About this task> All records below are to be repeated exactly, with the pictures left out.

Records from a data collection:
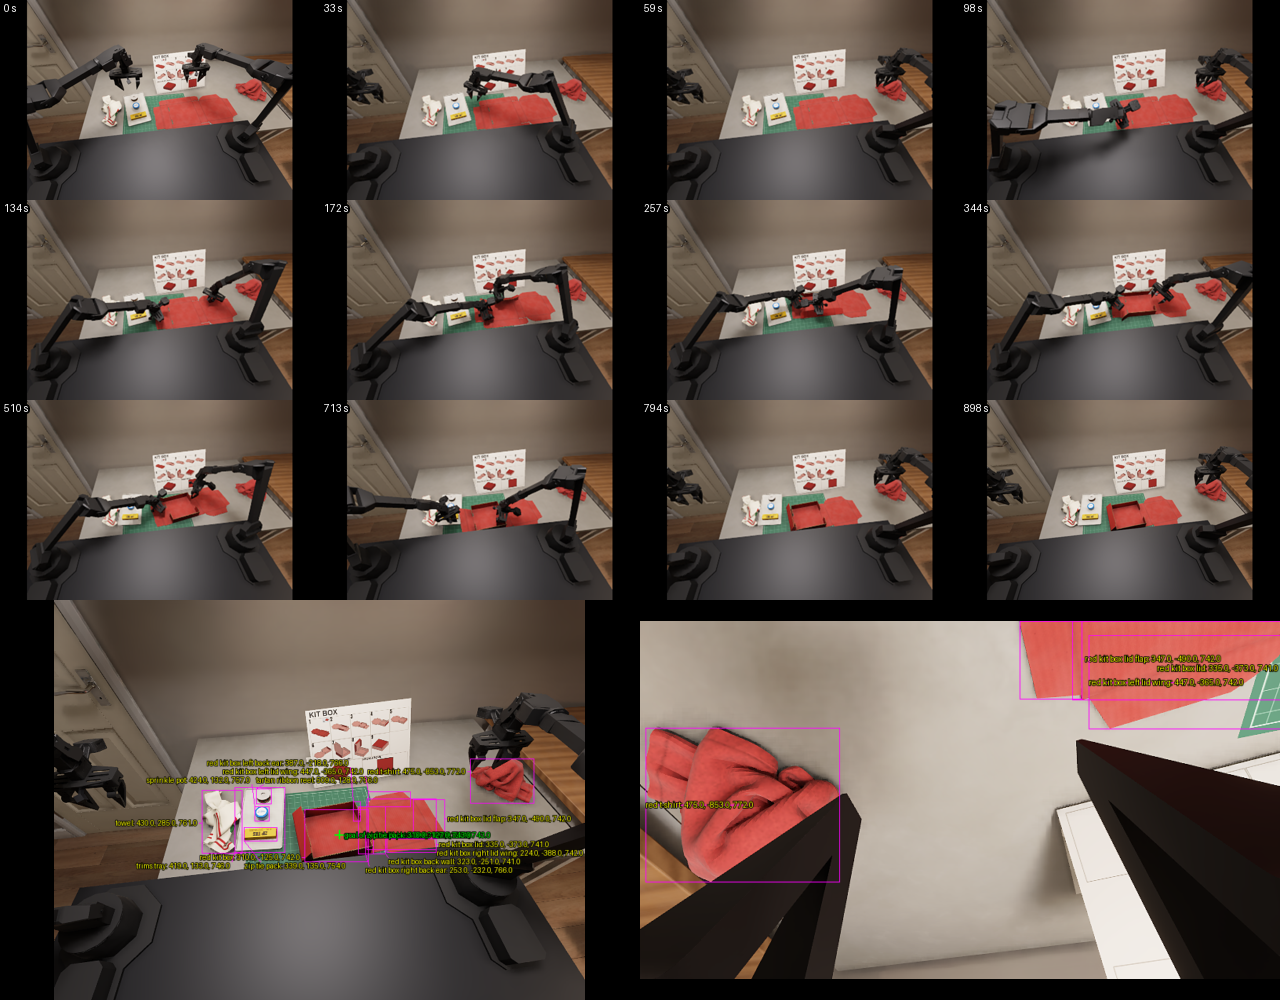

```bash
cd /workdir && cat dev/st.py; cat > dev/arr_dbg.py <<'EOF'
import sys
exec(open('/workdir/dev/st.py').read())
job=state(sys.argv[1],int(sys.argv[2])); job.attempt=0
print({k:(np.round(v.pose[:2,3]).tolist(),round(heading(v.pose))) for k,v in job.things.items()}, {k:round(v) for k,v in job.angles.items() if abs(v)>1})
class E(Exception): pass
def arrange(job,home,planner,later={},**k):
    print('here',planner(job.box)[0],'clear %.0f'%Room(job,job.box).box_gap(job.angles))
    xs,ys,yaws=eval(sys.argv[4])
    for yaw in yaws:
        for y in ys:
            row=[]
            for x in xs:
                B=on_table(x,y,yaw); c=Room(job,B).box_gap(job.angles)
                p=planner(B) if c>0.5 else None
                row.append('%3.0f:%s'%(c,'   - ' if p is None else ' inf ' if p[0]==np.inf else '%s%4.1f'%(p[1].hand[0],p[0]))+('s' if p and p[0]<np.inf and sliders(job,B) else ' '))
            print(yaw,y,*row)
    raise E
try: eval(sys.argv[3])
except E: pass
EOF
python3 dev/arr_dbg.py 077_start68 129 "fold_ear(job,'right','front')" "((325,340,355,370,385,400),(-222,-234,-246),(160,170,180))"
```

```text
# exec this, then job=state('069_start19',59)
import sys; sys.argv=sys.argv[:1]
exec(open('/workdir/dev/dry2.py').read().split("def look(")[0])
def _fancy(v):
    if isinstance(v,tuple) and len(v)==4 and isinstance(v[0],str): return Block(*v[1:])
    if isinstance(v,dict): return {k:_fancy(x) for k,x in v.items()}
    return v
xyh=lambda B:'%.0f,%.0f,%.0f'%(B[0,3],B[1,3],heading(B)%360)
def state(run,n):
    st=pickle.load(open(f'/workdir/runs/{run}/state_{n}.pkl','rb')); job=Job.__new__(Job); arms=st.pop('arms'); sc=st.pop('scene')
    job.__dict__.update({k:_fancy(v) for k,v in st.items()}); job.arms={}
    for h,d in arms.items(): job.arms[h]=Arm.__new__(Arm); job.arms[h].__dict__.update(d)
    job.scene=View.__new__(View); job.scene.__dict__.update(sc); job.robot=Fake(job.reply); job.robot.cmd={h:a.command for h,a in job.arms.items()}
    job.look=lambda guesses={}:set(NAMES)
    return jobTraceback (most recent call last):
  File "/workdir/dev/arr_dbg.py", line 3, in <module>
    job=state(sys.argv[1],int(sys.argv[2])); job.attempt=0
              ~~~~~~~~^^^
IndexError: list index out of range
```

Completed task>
```bash
cd /workdir && cat dev/st.py; cat > dev/arr_dbg.py <<'EOF'
import sys
exec(open('/workdir/dev/st.py').read())
job=state(sys.argv[1],int(sys.argv[2])); job.attempt=0
print({k:(np.round(v.pose[:2,3]).tolist(),round(heading(v.pose))) for k,v in job.things.items()}, {k:round(v) for k,v in job.angles.items() if abs(v)>1})
class E(Exception): pass
def arrange(job,home,planner,later={},**k):
    print('here',planner(job.box)[0],'clear %.0f'%Room(job,job.box).box_gap(job.angles))
    xs,ys,yaws=eval(sys.argv[4])
    for yaw in yaws:
        for y in ys:
            row=[]
            for x in xs:
                B=on_table(x,y,yaw); c=Room(job,B).box_gap(job.angles)
                p=planner(B) if c>0.5 else None
                row.append('%3.0f:%s'%(c,'   - ' if p is None else ' inf ' if p[0]==np.inf else '%s%4.1f'%(p[1].hand[0],p[0]))+('s' if p and p[0]<np.inf and sliders(job,B) else ' '))
            print(yaw,y,*row)
    raise E
try: eval(sys.argv[3])
except E: pass
EOF
python3 dev/arr_dbg.py 077_start68 129 "fold_ear(job,'right','front')" "((325,340,355,370,385,400),(-222,-234,-246),(160,170,180))"
```

```text
# exec this, then job=state('069_start19',59)
import sys; sys.argv=sys.argv[:1]
exec(open('/workdir/dev/dry2.py').read().split("def look(")[0])
def _fancy(v):
    if isinstance(v,tuple) and len(v)==4 and isinstance(v[0],str): return Block(*v[1:])
    if isinstance(v,dict): return {k:_fancy(x) for k,x in v.items()}
    return v
xyh=lambda B:'%.0f,%.0f,%.0f'%(B[0,3],B[1,3],heading(B)%360)
def state(run,n):
    st=pickle.load(open(f'/workdir/runs/{run}/state_{n}.pkl','rb')); job=Job.__new__(Job); arms=st.pop('arms'); sc=st.pop('scene')
    job.__dict__.update({k:_fancy(v) for k,v in st.items()}); job.arms={}
    for h,d in arms.items(): job.arms[h]=Arm.__new__(Arm); job.arms[h].__dict__.update(d)
    job.scene=View.__new__(View); job.scene.__dict__.update(sc); job.robot=Fake(job.reply); job.robot.cmd={h:a.command for h,a in job.arms.items()}
    job.look=lambda guesses={}:set(NAMES)
    return jobTraceback (most recent call last):
  File "/workdir/dev/arr_dbg.py", line 3, in <module>
    job=state(sys.argv[1],int(sys.argv[2])); job.attempt=0
              ~~~~~~~~^^^
IndexError: list index out of range
```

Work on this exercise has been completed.